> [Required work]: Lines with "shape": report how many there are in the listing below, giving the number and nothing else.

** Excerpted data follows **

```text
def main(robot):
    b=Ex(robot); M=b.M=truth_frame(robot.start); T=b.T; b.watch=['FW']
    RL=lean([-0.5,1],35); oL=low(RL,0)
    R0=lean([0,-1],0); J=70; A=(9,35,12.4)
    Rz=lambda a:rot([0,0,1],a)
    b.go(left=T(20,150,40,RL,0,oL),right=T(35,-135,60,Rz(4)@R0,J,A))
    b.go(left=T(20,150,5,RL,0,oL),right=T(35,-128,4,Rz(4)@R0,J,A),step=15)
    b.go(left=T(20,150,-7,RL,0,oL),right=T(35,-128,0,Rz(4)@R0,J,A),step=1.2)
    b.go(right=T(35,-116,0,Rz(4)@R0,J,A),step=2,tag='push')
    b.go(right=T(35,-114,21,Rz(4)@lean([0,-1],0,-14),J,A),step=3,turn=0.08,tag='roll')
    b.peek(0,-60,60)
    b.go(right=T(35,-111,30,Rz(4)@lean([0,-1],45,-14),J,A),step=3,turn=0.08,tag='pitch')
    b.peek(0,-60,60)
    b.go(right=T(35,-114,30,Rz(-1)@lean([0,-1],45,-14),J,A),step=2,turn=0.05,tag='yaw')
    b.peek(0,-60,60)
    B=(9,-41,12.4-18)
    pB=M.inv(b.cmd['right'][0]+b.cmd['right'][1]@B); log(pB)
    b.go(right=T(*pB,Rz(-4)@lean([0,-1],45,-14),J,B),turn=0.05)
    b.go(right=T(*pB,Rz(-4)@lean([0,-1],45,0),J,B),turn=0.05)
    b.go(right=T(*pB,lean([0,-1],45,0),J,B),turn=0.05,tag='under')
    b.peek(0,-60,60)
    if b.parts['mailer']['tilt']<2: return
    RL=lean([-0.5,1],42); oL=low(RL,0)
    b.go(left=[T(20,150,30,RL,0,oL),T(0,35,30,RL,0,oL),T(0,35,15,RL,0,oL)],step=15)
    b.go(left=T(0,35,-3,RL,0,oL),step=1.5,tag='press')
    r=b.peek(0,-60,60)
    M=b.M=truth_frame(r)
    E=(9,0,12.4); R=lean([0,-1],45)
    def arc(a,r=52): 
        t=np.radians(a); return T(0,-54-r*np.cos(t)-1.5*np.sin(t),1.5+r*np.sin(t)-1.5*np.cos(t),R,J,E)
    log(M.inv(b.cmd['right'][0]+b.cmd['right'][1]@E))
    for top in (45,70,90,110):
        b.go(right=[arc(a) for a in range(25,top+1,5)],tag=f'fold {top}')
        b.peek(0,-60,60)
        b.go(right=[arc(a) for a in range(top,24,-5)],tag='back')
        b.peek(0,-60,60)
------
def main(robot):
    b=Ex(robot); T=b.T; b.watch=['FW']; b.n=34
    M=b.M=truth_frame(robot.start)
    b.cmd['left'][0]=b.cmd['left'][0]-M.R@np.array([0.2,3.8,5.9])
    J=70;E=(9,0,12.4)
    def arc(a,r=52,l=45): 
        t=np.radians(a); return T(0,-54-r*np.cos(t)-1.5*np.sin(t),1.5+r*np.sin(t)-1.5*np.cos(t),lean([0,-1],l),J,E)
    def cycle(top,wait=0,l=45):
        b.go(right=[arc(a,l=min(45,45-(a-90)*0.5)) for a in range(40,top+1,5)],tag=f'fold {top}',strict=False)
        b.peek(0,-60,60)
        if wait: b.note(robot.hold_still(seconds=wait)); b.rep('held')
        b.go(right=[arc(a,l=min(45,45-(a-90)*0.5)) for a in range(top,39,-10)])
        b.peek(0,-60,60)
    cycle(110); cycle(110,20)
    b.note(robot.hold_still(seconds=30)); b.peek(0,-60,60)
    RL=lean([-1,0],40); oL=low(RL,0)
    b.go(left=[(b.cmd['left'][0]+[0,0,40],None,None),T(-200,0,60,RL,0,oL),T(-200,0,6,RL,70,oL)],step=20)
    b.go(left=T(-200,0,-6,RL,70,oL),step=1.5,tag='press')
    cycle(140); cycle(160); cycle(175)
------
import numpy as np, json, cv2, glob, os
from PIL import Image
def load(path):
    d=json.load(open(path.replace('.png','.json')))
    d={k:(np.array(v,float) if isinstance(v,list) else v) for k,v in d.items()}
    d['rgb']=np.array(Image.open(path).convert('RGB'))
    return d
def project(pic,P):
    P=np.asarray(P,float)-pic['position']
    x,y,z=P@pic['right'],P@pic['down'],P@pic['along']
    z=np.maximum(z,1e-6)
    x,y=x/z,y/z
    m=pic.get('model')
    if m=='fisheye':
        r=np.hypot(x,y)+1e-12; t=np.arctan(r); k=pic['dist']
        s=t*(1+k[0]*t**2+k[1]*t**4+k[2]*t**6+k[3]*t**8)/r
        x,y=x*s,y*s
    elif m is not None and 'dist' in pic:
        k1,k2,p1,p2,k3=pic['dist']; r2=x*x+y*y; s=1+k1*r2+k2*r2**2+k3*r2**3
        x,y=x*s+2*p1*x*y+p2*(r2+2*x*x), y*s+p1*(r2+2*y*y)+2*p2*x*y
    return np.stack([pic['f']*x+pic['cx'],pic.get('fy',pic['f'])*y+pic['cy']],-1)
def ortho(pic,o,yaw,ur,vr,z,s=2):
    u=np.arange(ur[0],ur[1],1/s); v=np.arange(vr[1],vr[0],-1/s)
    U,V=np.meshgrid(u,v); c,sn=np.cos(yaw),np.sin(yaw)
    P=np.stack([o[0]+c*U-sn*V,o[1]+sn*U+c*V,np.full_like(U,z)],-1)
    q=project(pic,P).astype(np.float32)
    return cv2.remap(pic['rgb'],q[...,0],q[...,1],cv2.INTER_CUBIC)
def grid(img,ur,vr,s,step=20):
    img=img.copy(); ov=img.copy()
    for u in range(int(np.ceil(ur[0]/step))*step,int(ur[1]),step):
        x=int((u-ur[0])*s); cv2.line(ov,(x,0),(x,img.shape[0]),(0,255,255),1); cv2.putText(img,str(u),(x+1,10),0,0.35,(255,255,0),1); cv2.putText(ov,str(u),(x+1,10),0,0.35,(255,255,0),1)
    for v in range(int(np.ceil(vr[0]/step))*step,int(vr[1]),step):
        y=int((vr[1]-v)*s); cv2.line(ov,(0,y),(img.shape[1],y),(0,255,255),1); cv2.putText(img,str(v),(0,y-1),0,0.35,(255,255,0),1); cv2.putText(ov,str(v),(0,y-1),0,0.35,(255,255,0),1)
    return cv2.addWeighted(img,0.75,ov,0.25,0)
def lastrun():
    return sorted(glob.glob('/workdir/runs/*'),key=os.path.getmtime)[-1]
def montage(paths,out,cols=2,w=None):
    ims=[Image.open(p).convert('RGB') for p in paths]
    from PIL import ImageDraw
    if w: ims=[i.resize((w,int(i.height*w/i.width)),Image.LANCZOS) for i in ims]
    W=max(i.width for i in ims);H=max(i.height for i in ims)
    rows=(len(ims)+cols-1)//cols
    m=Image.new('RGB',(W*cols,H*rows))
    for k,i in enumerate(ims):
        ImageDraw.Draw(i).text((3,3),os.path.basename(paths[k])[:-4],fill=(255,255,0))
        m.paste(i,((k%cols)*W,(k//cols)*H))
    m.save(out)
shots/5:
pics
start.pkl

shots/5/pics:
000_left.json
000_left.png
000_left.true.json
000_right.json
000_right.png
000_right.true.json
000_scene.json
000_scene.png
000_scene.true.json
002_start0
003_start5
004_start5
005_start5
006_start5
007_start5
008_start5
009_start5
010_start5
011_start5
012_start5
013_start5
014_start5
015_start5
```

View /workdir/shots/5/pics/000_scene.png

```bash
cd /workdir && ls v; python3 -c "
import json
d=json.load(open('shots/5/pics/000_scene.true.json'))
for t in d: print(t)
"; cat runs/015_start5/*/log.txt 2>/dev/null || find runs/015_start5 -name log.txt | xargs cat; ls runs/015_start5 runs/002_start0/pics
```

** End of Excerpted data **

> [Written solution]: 2